Before diving in, please be sure you have familiarized yourself with the Basics, especially the Constructs. Below we outline the process of onboarding your managed repository. Once complete, SkyLounge will continue to open pull requests with updates to automation and issues should automation updates fail.
Enable issues
SkyLounge uses GitHub Issues to provide feedback on errors. Please be sure Issues are enabled on your managed repository before onboarding. You can do this in GitHub by going to Settings
> Features
on your repository and selecting Issues
.
Onboarding managed repositories
We strive to simplify the process of onboarding managed repositories. You can onboard managed repositories by adding labels to the repository when using blueprint profiles. Otherwise, you can onboard applications manually. The net result is the same.
1. Onboarding with blueprint profiles
If your platform team has set up blueprint profiles, they will provide guidance on the available labels (you may need to edit the labels on your repository). SkyLounge will generate a skylounge.yml
file in a pull request. You will need to edit this pull request to fill in repository-specific details.
2. Manual blueprint selection
Alternatively, you can choose the appropriate blueprint for your application through the dashboard available at https://dashboard.skylounge.io. The blueprints page provides documentation for the blueprints you can access.

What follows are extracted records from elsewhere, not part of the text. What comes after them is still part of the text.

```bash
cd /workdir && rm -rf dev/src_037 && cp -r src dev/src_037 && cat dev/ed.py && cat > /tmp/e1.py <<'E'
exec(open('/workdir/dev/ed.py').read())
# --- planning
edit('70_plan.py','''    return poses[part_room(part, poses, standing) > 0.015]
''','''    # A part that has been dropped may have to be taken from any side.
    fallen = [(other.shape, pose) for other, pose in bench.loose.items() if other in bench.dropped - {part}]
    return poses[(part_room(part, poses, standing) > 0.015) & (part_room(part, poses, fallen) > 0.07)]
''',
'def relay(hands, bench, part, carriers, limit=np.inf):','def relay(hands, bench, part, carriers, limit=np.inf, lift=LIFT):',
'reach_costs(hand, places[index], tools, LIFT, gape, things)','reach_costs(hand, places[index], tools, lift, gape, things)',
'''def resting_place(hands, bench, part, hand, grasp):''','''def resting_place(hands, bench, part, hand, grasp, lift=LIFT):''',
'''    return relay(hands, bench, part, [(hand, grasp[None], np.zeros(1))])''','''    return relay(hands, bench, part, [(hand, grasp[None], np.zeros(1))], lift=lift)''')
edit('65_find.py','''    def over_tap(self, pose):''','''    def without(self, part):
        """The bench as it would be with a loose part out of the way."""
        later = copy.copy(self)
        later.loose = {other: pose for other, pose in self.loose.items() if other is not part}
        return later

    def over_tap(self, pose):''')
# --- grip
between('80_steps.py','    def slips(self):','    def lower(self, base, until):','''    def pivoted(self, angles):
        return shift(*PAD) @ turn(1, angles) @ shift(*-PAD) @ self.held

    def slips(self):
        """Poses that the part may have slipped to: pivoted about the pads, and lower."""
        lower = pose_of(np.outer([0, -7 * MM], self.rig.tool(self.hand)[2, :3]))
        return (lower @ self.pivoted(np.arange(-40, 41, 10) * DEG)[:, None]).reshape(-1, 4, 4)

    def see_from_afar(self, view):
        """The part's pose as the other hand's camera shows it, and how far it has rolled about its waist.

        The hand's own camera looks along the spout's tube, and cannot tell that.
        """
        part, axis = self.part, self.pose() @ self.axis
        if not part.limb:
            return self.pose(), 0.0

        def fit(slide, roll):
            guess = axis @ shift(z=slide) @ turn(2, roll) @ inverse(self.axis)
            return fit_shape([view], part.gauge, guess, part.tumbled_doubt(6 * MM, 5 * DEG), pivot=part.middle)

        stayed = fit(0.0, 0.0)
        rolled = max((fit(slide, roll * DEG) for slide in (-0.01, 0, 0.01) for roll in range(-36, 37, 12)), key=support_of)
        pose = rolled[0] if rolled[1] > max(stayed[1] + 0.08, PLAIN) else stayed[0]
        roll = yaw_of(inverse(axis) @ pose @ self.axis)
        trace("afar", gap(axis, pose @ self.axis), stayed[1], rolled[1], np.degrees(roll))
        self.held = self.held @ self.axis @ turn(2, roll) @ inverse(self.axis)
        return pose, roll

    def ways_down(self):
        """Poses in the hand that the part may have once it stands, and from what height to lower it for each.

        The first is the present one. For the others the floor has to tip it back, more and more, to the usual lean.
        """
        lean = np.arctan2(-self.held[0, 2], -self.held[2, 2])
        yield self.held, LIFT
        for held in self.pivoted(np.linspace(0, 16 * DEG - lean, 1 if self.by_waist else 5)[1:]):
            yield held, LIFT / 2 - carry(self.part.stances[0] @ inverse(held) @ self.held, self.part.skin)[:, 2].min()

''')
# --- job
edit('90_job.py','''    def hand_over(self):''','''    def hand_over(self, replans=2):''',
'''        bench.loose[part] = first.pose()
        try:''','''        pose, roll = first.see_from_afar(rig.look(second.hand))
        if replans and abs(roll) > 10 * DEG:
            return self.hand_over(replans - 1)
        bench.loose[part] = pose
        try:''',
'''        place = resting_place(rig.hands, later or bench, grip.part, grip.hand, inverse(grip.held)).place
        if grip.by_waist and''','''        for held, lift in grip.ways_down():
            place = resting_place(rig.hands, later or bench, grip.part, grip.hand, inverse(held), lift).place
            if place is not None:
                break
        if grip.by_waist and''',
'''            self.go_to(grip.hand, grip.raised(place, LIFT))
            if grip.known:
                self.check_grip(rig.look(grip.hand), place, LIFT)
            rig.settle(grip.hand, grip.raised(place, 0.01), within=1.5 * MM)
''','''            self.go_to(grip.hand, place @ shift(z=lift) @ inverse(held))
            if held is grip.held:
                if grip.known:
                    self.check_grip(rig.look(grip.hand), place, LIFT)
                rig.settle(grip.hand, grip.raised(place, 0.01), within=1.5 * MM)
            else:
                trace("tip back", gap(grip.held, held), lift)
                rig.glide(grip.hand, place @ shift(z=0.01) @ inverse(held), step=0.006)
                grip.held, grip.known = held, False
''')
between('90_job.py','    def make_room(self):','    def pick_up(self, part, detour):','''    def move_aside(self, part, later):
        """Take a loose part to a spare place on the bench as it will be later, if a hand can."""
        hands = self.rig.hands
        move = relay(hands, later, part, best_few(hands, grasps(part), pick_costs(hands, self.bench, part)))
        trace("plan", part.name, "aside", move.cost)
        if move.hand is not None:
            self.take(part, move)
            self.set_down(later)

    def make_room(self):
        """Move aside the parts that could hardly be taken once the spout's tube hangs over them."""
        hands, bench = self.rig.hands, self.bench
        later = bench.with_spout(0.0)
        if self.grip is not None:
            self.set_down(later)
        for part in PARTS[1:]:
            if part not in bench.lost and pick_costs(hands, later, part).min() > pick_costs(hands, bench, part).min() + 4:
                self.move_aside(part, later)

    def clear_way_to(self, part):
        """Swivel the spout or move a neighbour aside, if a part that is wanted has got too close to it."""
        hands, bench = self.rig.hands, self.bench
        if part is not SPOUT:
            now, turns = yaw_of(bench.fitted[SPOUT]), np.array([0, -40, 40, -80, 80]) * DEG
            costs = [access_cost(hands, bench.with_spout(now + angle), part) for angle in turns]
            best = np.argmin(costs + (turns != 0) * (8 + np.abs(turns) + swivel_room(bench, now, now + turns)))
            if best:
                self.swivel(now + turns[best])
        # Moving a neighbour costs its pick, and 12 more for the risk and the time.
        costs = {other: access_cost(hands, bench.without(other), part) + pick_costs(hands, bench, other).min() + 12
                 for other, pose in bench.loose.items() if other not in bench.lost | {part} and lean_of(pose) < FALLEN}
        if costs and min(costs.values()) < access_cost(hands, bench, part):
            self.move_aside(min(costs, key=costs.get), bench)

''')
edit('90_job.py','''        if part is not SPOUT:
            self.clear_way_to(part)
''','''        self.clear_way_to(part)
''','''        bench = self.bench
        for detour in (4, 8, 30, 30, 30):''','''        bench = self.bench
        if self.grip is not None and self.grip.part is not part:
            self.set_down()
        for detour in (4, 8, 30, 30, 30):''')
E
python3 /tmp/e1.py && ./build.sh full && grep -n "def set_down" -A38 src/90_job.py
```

From this page, you can view the documentation for the blueprint, and all included workflow templates. You can also view and download the skylounge.yml
for each blueprint. Once you have chosen the appropriate blueprint, download the associated skylounge.yml
file and save it at the root of your repository.
skylounge.yml configuration
Regardless of your onboarding method, you must edit the skylounge.yml
file for each managed repository. The skylounge.yml is a single configuration file at the repository’s root that directs SkyLounge. It specifies the blueprint to use, the configurable job and step definitions, and parameters/configurations specific to the application. Whether you onboard manually or via repository labels, you must edit this file.
Depending on the blueprint, you may need to configure job definitions, step definitions, and/or parameters. Below is a sample skylounge.yml
showing the possible configuration inputs.
blueprint-uri: example-org/public-skylounge-library/blueprints/example/blueprint.yml
workflows:
- workflow: dev-example
jobs:
- job: setup
uri: # Job URI for `setup`. Example: example-org/our-app/skylounge/jobs/setup.yml
params:
setup-param: # Value for parameter `setup-param` in step `setup`.
- job: main
steps:
- step: custom-step
uri: # Step URI for `custom-step`. Example: example-org/our-app/skylounge/steps/custom-step.yml
params:
main-param: # Value for parameter `main-param` in job `main`.
params:
global-param: # Value for global parameter `global-param`.
You should be able to follow the comments to complete the configuration.
Configuring jobs and steps definitions
Jobs and steps definitions are referenced by URI, pointing to a file in GitHub. Job and step definitions may reside in your managed repository (as in the case of integration tests), or in your organization’s skylounge-library
(in the case of platform team-managed automation).
When referencing a shared job or step definition in a library repository, pay special attention to any additional parameters. You may need to add configuration for these paramters in your skylounge.yml
. Should you forget, do not fret. SkyLounge will open an issue highlighting the missing values.